Elle savait mêler à son histoire en pleurs
Tout ce qui m’enivrait, les bois, les cieux, les fleurs.
Tous ces ardents récits, faits en pleine lumière,
Me semblaient attestés par la nature entière…
J’ai changé vainement de maître et d’horizon,
J’en reviens à Pernette, elle a toujours raison.

Aussi bien que les fils elle enseignait les pères :
Vantant la douce paix et ses travaux prospères,
De pieux souvenirs le trône environné
Et la loi succédant au caprice effréné.
Quand les longs soirs d’hiver peuplaient la chaude étable,
Quand veillaient ses voisins assis contre sa table,
Aux discours de la vierge, éplorés et ravis,
Tous, même les vieillards, jugeaient sur ses avis ;
Tant la sagesse, ornant son austère veuvage,
Imprimait de respect et d’orgueil au village.

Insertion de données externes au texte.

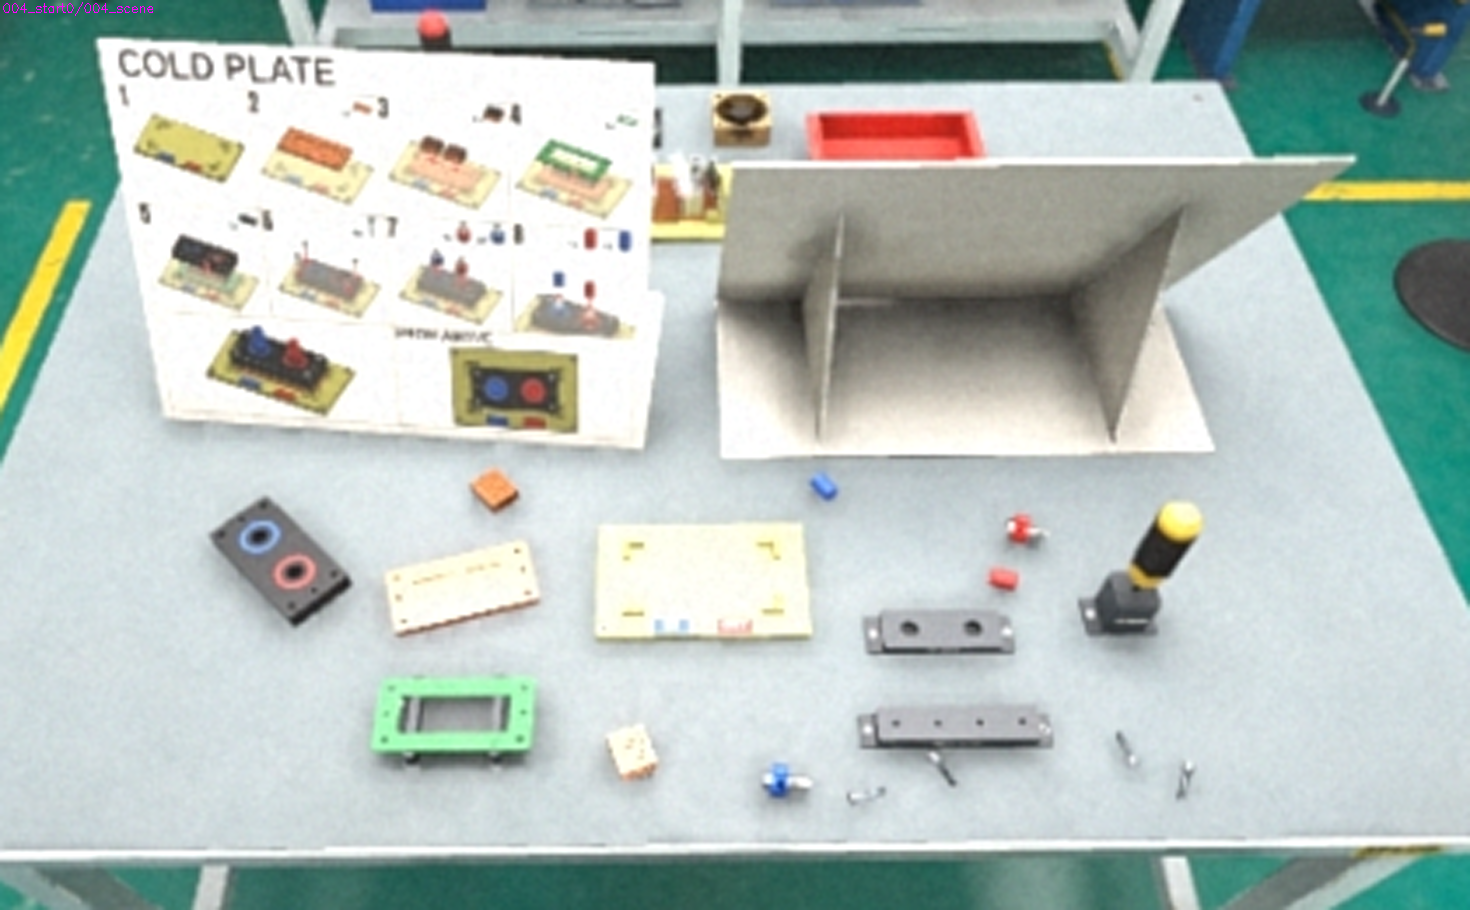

Quand, groupés vers la crèche ou devant le brasier
Ils découpaient l’érable ou qu’ils tressaient l’osier,
Que chaque outil luisait nettoyé de sa rouille,
Que l’agile fuseau tournait sous la quenouille,
Les récits commençaient, sombres, légers, touchants ;
Les plus graves leçons s’entremêlaient de chants ;
Et, comme aux anciens jours, l’auditoire immobile
Écoutait ardemment la rustique sibylle.

Mais ses récits toujours s’achevaient par des pleurs,
Car tous la ramenaient à ses propres douleurs :
Et les voisins émus ne se séparaient guères
Sans maudire le temps de ces horribles guerres,
Et ce fléau de Dieu dont l’exécrable orgueil !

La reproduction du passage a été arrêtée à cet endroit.